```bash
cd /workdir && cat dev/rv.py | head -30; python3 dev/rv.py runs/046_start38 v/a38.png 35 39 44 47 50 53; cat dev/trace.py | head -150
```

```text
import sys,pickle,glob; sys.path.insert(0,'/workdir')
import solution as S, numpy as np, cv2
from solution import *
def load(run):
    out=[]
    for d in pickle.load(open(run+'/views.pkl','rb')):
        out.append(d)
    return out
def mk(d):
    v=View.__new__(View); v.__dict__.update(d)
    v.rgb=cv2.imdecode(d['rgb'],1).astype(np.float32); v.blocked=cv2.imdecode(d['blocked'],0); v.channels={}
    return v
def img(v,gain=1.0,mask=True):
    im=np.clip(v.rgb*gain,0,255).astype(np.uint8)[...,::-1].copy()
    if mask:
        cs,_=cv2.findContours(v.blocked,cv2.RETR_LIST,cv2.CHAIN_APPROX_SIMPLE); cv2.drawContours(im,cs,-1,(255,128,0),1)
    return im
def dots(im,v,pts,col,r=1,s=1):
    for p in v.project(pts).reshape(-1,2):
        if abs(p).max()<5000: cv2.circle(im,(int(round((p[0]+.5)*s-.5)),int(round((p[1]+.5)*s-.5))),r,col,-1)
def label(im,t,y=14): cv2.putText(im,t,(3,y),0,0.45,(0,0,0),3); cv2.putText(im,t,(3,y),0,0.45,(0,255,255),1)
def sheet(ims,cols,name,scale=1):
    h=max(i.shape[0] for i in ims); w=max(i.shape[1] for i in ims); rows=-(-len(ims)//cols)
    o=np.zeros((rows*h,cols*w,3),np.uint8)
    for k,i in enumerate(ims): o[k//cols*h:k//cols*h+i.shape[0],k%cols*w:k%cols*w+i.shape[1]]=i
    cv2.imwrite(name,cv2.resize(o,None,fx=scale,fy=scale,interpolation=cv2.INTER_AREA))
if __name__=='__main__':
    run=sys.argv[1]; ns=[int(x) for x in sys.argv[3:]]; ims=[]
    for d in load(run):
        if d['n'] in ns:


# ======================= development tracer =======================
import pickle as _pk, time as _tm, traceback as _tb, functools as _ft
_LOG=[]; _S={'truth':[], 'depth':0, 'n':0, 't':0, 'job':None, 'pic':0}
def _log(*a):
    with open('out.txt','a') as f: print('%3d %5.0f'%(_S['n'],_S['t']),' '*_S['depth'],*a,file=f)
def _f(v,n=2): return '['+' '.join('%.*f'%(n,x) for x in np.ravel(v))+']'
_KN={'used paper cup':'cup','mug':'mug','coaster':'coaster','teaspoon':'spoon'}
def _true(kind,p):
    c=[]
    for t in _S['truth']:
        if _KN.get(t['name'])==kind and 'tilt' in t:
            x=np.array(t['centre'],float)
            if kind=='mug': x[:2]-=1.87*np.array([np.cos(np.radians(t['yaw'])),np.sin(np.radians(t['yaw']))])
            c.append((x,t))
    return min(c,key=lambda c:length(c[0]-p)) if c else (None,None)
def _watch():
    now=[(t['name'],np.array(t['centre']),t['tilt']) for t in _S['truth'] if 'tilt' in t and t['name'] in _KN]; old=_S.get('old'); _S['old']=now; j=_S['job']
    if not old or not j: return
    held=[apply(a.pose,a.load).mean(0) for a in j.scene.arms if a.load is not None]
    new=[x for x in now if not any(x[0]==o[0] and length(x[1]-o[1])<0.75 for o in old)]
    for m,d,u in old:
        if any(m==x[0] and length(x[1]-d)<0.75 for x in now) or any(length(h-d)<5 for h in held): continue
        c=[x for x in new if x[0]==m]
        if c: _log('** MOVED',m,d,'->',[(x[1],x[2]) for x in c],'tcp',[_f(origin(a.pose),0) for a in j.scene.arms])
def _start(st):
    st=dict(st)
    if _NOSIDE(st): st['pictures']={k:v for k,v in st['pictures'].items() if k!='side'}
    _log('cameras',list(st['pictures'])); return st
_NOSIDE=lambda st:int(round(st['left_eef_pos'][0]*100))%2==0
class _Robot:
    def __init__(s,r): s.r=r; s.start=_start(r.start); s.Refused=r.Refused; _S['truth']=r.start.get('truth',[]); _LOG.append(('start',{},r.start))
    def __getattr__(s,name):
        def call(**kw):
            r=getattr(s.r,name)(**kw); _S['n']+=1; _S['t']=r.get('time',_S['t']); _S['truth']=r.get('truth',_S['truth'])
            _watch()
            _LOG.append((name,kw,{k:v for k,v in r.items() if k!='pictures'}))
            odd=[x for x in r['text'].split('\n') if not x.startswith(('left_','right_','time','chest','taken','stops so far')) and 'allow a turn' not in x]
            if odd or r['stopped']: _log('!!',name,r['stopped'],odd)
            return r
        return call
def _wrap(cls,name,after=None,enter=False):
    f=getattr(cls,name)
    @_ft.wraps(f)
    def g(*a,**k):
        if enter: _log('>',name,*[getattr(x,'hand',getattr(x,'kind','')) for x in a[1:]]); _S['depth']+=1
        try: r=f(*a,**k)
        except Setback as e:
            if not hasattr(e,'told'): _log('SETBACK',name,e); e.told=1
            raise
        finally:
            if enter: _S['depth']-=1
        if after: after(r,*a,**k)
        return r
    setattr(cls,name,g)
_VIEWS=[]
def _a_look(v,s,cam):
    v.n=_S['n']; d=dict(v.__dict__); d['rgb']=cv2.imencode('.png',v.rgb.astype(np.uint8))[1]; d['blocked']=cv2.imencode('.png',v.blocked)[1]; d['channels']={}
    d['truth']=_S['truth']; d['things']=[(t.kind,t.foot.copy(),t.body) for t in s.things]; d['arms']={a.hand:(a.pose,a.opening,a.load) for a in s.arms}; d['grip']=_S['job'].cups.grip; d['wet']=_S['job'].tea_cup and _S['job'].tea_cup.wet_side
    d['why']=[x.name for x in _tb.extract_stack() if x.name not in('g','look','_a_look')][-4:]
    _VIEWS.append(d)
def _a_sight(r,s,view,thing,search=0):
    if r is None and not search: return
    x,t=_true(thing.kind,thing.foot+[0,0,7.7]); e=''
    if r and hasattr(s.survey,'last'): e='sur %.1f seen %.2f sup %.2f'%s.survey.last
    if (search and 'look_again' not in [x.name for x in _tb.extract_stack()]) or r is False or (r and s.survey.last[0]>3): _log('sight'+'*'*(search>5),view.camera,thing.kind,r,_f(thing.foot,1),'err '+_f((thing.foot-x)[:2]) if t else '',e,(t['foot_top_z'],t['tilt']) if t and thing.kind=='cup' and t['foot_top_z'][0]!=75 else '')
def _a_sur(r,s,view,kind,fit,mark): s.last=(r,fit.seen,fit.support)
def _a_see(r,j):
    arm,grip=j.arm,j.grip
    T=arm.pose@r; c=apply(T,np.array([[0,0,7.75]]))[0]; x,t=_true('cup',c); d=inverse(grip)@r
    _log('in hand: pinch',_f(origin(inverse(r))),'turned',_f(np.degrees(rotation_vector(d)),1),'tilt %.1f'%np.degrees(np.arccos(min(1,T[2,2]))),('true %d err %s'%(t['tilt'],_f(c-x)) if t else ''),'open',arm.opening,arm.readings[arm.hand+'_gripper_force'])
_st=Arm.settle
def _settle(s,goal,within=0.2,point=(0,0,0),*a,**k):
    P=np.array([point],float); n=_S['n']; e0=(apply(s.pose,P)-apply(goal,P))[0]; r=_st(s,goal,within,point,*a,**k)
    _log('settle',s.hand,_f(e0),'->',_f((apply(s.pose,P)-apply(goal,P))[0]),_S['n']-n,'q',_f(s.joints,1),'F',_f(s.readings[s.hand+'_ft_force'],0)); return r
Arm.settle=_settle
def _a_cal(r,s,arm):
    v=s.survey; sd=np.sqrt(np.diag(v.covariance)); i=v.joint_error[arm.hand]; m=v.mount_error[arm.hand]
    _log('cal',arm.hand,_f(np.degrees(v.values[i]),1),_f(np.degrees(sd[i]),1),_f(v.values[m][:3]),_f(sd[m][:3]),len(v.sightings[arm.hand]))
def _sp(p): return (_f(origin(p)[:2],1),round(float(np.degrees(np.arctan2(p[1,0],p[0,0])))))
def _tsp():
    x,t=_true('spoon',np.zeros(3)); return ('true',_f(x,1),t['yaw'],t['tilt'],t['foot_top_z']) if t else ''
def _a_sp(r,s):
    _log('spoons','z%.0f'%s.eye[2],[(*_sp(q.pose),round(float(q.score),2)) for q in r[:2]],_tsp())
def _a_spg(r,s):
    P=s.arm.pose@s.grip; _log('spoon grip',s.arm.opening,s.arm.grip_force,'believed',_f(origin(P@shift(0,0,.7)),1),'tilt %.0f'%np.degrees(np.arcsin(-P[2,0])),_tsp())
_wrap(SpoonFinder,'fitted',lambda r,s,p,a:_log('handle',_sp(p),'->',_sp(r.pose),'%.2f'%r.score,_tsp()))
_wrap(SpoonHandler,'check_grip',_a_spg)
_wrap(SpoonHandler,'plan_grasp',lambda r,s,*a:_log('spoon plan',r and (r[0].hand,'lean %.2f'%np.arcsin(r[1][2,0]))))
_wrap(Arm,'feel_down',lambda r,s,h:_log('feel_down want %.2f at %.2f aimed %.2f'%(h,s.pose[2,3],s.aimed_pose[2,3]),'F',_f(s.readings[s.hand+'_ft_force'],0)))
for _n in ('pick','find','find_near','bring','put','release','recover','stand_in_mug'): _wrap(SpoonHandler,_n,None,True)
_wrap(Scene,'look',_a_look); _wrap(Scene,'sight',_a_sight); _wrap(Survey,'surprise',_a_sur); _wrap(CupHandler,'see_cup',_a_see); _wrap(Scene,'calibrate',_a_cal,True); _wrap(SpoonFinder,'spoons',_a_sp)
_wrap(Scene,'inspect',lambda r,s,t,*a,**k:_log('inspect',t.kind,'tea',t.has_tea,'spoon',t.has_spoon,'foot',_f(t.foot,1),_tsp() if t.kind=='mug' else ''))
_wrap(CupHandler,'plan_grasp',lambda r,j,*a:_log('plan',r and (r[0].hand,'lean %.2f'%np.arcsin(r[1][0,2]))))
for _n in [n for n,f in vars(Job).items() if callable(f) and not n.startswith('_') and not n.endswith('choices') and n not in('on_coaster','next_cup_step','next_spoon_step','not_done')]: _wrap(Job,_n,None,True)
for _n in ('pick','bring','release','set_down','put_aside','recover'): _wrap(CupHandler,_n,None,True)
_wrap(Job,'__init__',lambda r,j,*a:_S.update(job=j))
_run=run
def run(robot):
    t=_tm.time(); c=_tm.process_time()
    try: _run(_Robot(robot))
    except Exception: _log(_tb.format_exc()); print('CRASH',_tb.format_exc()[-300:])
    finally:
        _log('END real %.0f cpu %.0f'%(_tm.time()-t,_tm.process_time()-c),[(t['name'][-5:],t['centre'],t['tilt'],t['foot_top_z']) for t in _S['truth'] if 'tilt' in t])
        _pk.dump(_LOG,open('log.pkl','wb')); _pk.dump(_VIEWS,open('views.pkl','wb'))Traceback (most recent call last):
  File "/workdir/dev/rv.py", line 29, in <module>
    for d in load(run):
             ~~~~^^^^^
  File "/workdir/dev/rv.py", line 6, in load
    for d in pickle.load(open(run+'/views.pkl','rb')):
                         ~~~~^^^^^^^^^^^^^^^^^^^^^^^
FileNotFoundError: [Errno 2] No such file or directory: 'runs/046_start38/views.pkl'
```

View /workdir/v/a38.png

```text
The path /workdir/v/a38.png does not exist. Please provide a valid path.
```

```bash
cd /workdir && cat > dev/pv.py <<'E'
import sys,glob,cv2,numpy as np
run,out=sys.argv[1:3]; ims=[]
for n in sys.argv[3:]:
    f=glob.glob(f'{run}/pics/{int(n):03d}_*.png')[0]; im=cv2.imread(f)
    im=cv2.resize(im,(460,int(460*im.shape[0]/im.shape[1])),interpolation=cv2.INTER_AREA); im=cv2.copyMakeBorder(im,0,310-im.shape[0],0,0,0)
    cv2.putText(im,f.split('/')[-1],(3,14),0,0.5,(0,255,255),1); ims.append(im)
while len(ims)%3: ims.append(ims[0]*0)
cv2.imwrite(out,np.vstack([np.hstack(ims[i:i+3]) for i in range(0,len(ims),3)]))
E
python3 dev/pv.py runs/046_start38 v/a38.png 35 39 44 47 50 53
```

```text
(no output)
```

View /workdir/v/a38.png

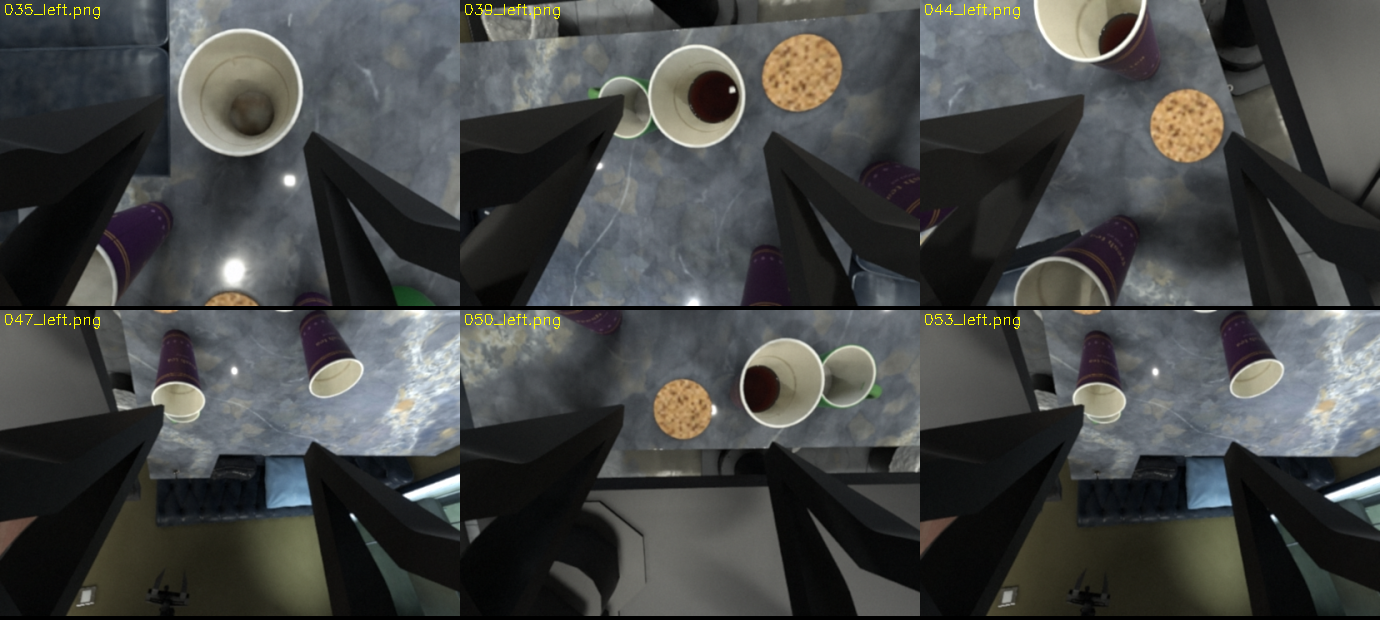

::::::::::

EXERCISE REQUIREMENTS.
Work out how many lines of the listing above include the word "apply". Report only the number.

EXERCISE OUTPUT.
4